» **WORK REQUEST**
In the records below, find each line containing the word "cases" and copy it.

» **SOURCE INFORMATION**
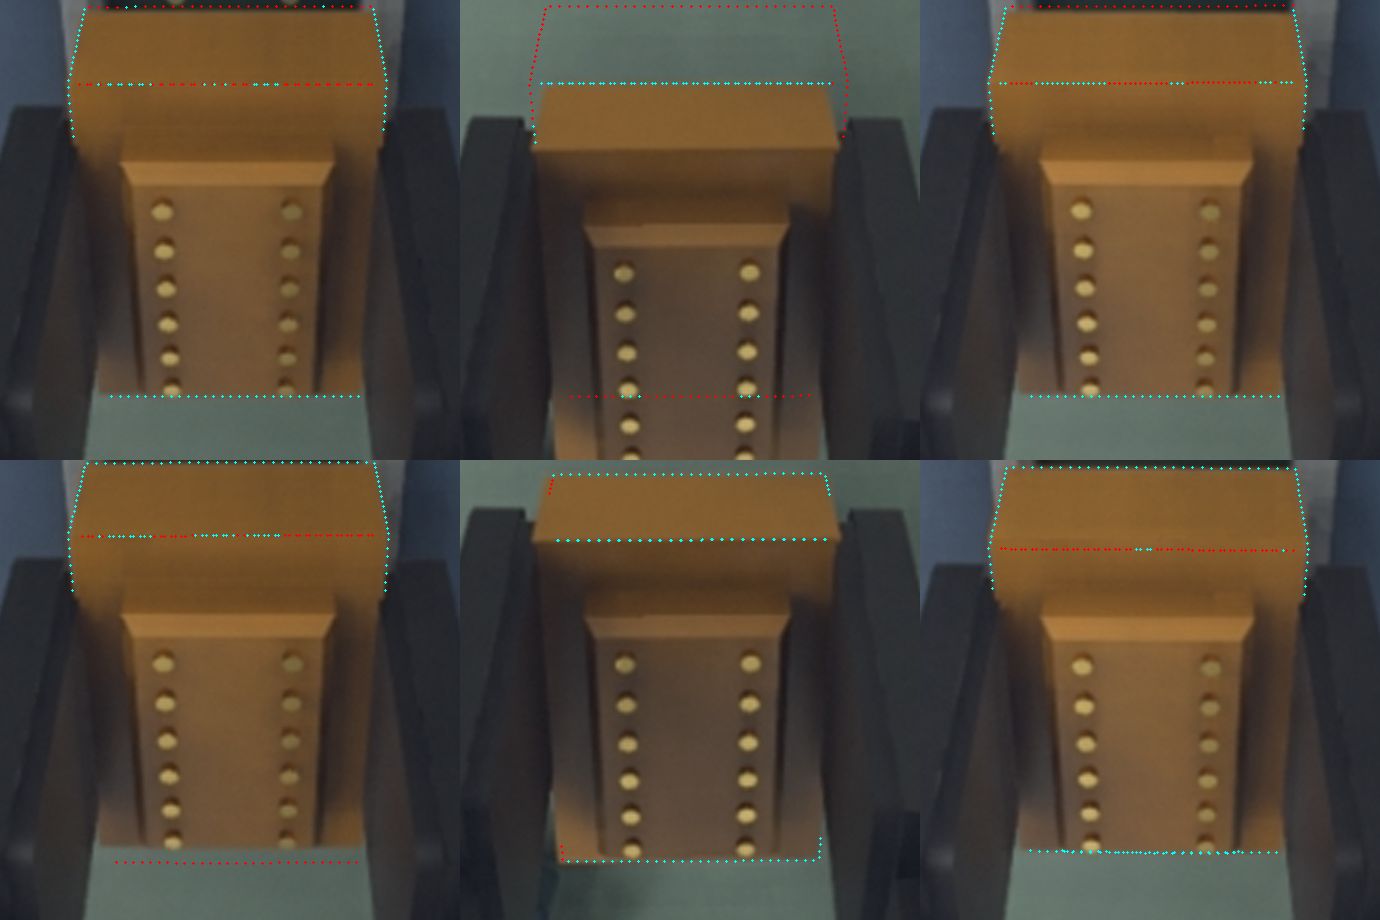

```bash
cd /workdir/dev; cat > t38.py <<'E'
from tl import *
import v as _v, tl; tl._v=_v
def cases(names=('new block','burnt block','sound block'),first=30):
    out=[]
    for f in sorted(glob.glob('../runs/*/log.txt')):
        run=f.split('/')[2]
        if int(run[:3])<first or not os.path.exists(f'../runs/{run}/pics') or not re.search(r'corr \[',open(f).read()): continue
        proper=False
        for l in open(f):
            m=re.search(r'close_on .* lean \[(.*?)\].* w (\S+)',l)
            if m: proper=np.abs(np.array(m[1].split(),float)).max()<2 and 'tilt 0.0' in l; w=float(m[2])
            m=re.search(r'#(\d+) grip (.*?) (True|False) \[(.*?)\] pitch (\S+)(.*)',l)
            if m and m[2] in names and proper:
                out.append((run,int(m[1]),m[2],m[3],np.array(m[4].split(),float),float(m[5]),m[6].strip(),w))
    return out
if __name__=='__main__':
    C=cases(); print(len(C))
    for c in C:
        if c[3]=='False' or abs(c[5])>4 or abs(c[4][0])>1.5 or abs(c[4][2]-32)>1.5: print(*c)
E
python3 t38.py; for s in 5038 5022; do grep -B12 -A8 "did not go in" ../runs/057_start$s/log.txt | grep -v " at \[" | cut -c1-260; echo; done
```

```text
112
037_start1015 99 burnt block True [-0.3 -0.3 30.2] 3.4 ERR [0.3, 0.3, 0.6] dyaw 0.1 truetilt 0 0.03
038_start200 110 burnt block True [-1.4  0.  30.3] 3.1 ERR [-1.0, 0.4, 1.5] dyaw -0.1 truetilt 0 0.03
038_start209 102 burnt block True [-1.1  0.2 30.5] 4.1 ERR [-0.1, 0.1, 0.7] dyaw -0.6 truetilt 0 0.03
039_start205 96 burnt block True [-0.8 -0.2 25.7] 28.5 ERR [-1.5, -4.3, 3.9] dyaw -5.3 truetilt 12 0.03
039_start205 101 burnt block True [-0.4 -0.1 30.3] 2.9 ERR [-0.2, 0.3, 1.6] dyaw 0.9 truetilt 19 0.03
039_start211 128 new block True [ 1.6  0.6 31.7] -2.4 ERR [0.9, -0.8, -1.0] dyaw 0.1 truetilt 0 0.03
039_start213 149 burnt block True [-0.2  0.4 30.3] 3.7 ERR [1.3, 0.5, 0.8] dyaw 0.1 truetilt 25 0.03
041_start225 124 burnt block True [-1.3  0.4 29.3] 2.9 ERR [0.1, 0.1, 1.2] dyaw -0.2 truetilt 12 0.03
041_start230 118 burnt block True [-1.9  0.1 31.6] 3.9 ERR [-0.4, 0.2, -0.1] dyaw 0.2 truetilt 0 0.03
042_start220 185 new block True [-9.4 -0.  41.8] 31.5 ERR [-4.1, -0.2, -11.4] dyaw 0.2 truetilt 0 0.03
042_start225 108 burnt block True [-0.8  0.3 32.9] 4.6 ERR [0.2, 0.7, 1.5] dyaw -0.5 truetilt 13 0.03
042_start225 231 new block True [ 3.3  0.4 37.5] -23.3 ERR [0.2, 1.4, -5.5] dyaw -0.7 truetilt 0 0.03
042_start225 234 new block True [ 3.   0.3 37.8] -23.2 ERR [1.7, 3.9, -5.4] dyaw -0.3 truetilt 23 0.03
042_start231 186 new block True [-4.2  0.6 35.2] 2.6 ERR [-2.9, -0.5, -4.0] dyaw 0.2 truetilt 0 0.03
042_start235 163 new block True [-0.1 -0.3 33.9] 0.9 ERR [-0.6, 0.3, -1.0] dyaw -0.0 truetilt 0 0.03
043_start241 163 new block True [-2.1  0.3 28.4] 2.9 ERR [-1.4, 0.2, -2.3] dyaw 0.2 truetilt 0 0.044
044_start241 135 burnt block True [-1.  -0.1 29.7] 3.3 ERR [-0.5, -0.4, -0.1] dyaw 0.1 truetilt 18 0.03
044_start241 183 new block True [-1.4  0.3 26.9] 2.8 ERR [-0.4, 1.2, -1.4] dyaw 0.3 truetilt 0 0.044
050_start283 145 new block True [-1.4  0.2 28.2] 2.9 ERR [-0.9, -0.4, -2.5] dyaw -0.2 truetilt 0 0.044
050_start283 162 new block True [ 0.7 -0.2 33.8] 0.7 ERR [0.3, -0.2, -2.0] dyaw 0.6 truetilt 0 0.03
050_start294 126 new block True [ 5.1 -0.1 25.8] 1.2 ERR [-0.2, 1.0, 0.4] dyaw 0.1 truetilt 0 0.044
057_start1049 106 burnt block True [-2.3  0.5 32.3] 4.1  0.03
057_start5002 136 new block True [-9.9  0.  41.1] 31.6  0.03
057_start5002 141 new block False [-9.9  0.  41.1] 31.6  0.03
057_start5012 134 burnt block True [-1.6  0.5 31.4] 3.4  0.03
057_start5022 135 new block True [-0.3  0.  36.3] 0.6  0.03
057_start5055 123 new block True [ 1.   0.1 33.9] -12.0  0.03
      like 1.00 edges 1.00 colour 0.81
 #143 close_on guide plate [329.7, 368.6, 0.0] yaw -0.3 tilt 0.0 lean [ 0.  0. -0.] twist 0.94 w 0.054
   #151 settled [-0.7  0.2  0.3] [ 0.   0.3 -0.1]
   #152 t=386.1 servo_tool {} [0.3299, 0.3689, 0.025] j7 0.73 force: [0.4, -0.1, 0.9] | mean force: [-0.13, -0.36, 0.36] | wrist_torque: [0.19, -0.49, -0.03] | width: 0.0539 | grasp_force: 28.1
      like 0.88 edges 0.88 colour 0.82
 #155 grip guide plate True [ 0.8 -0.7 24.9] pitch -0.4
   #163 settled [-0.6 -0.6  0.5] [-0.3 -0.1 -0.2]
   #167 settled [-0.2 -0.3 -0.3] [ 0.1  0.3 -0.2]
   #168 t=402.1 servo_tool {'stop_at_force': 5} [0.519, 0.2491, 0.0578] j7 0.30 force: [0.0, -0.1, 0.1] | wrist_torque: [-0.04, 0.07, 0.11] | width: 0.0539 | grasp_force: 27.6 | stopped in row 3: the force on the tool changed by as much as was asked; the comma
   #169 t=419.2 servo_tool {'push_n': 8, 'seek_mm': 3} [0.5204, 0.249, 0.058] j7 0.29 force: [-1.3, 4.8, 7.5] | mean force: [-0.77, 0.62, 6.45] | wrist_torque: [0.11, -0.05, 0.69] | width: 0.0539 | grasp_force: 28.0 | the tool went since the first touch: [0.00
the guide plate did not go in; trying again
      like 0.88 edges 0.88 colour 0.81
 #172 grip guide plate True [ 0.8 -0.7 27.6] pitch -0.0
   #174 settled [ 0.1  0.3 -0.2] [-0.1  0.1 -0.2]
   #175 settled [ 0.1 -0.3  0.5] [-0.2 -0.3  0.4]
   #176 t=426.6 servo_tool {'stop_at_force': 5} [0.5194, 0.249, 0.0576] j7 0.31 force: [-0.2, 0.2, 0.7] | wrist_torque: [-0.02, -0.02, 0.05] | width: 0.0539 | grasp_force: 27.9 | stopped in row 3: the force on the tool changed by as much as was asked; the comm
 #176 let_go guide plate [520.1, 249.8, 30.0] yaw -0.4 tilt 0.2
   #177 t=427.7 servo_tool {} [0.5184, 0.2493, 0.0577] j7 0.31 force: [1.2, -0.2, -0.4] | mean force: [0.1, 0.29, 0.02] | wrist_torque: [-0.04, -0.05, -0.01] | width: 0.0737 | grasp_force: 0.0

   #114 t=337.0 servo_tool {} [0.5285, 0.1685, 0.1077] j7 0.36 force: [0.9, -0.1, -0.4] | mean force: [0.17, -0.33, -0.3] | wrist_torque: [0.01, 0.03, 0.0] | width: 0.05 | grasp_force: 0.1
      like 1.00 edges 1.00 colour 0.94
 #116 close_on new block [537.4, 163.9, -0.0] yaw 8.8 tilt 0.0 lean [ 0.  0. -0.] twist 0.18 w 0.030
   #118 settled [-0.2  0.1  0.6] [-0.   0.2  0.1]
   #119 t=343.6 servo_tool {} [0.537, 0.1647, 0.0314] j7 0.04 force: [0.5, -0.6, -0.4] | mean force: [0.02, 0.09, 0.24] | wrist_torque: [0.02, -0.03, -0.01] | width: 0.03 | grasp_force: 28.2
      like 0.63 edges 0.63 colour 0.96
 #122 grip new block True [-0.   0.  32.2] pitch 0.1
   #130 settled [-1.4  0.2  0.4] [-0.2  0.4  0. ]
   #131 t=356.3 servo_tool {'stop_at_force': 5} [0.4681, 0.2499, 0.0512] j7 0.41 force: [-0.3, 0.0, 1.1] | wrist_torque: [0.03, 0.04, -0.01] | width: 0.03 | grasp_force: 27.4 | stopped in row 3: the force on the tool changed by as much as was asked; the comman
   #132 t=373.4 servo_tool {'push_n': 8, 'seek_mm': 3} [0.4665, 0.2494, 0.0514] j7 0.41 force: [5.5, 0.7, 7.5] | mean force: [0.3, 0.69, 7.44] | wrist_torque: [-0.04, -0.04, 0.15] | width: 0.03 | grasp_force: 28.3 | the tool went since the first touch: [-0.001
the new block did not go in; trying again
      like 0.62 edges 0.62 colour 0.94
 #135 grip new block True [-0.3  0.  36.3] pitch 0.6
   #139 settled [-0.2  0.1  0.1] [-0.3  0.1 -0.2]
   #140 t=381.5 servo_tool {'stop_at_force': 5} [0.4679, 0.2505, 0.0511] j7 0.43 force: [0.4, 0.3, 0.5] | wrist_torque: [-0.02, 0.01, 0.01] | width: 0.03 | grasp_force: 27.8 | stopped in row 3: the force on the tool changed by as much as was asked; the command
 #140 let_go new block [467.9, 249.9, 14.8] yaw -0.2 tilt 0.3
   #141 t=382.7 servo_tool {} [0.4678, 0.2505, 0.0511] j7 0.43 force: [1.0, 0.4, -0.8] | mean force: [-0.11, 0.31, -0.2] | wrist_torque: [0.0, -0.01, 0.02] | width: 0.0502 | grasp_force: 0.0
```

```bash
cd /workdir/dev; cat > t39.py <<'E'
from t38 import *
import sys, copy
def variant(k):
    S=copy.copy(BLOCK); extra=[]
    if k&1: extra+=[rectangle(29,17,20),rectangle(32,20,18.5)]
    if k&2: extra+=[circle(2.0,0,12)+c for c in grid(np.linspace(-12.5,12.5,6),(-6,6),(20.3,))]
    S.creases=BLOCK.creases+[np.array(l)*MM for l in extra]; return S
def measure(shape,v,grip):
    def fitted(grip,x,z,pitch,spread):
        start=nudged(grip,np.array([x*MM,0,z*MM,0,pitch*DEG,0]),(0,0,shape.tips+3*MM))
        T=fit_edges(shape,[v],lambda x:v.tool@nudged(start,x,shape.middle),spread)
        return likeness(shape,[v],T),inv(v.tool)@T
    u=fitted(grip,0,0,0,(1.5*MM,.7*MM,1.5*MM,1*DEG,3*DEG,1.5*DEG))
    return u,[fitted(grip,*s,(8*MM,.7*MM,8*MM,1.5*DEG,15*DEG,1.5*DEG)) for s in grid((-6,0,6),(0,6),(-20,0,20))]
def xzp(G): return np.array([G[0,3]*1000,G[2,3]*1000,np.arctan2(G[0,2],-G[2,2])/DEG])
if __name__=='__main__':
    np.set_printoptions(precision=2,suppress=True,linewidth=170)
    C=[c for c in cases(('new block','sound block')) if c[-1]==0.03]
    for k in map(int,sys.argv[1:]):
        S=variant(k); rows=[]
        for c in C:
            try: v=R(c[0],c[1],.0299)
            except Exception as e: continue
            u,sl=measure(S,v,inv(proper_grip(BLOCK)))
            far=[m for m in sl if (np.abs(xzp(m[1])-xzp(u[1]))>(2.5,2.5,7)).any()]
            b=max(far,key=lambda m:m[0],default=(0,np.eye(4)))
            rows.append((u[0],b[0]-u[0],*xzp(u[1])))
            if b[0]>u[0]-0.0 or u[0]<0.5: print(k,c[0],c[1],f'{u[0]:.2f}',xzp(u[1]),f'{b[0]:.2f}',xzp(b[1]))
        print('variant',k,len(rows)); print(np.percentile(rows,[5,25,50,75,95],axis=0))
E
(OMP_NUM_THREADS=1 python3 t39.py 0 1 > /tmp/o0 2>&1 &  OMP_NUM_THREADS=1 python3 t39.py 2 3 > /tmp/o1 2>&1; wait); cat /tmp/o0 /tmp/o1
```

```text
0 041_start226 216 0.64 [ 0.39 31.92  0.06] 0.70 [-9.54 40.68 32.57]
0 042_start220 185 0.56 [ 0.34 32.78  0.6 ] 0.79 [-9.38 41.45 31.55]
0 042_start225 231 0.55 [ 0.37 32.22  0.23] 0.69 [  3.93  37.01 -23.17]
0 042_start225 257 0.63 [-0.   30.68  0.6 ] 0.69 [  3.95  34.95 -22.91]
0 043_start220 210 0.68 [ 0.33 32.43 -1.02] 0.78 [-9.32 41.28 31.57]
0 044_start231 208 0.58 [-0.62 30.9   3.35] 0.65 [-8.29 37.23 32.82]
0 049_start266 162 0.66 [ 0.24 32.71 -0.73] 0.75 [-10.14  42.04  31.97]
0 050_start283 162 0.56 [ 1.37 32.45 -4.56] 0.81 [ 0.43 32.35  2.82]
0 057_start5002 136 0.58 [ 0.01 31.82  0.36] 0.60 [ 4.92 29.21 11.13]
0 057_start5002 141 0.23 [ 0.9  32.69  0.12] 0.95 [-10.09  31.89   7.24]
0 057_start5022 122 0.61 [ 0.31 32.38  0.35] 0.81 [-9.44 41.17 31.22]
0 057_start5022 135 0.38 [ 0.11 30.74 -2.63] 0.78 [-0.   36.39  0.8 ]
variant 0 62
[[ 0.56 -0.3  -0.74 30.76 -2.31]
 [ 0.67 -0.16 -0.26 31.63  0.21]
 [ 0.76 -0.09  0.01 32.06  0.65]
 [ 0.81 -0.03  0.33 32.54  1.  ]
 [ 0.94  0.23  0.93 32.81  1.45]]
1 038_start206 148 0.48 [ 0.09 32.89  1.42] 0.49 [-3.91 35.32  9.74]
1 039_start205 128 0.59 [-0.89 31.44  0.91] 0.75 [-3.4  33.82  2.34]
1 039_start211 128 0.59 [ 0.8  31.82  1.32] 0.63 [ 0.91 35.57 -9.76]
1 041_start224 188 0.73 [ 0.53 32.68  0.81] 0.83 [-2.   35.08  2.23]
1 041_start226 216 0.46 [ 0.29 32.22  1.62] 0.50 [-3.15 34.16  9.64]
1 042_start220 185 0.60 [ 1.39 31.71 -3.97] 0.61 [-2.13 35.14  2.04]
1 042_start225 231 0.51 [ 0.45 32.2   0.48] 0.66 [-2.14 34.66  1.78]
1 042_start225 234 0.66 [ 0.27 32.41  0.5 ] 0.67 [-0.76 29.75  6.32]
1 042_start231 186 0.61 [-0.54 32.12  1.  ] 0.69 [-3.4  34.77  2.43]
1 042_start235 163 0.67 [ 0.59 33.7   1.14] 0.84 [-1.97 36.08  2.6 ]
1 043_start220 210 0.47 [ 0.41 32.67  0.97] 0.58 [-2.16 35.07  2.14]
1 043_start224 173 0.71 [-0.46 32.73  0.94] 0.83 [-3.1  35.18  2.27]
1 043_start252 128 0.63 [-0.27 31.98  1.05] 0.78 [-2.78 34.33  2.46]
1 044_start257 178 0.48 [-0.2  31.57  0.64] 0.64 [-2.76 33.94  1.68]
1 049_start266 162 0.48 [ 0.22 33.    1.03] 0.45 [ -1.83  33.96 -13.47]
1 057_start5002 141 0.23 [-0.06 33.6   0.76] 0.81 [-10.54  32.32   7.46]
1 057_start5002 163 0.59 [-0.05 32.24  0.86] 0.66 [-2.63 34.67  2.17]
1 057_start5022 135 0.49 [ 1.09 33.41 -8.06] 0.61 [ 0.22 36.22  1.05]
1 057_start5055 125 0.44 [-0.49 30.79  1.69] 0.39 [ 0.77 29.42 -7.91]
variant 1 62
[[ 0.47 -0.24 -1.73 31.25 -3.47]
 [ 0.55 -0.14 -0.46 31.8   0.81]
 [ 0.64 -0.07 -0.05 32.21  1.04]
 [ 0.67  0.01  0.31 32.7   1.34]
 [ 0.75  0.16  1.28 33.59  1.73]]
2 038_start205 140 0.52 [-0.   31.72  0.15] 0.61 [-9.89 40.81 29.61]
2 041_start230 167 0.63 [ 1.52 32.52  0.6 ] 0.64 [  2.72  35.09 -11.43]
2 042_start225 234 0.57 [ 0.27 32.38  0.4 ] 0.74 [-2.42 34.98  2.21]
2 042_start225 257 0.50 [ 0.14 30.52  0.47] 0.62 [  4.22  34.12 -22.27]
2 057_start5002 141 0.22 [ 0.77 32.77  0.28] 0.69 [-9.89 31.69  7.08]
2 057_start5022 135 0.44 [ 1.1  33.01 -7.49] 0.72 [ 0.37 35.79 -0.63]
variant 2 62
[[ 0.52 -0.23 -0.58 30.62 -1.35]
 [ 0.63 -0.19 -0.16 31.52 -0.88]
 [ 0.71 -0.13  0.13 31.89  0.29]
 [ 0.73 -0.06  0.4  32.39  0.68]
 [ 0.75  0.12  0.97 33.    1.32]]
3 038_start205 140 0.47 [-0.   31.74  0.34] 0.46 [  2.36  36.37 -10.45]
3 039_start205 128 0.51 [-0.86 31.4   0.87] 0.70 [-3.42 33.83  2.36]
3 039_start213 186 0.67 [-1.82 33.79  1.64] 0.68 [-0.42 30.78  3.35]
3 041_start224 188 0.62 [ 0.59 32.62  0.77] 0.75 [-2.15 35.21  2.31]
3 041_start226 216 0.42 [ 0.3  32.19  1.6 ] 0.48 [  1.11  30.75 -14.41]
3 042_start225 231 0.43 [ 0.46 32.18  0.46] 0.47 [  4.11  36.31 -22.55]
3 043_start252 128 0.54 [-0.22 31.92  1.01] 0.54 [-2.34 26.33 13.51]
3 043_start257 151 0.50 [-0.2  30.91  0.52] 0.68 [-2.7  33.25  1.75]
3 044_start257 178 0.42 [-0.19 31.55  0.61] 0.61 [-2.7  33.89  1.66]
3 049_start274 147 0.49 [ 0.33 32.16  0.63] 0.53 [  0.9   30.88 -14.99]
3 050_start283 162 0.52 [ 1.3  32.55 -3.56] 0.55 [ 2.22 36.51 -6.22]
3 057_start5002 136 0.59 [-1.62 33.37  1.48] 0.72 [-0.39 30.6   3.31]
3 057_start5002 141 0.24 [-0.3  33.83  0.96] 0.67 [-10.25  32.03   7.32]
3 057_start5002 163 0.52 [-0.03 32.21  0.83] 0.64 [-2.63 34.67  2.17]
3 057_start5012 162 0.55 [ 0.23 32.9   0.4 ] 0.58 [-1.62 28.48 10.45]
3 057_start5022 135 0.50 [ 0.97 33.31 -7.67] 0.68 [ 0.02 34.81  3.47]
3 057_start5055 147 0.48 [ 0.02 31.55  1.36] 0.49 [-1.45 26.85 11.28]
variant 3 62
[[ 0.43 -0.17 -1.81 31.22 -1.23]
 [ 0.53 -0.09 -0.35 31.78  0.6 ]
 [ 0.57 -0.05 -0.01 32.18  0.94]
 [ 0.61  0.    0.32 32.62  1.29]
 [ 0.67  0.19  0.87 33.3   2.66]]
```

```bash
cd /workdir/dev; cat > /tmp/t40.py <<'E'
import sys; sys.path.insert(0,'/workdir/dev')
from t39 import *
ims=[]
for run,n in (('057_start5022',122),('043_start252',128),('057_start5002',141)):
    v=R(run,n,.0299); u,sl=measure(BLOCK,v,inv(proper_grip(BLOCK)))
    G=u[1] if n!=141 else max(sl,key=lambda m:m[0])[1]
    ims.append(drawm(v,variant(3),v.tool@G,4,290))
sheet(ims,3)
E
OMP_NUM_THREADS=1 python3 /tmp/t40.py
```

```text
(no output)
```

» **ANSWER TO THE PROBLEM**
def cases(names=('new block','burnt block','sound block'),first=30):
    C=cases(); print(len(C))
    C=[c for c in cases(('new block','sound block')) if c[-1]==0.03]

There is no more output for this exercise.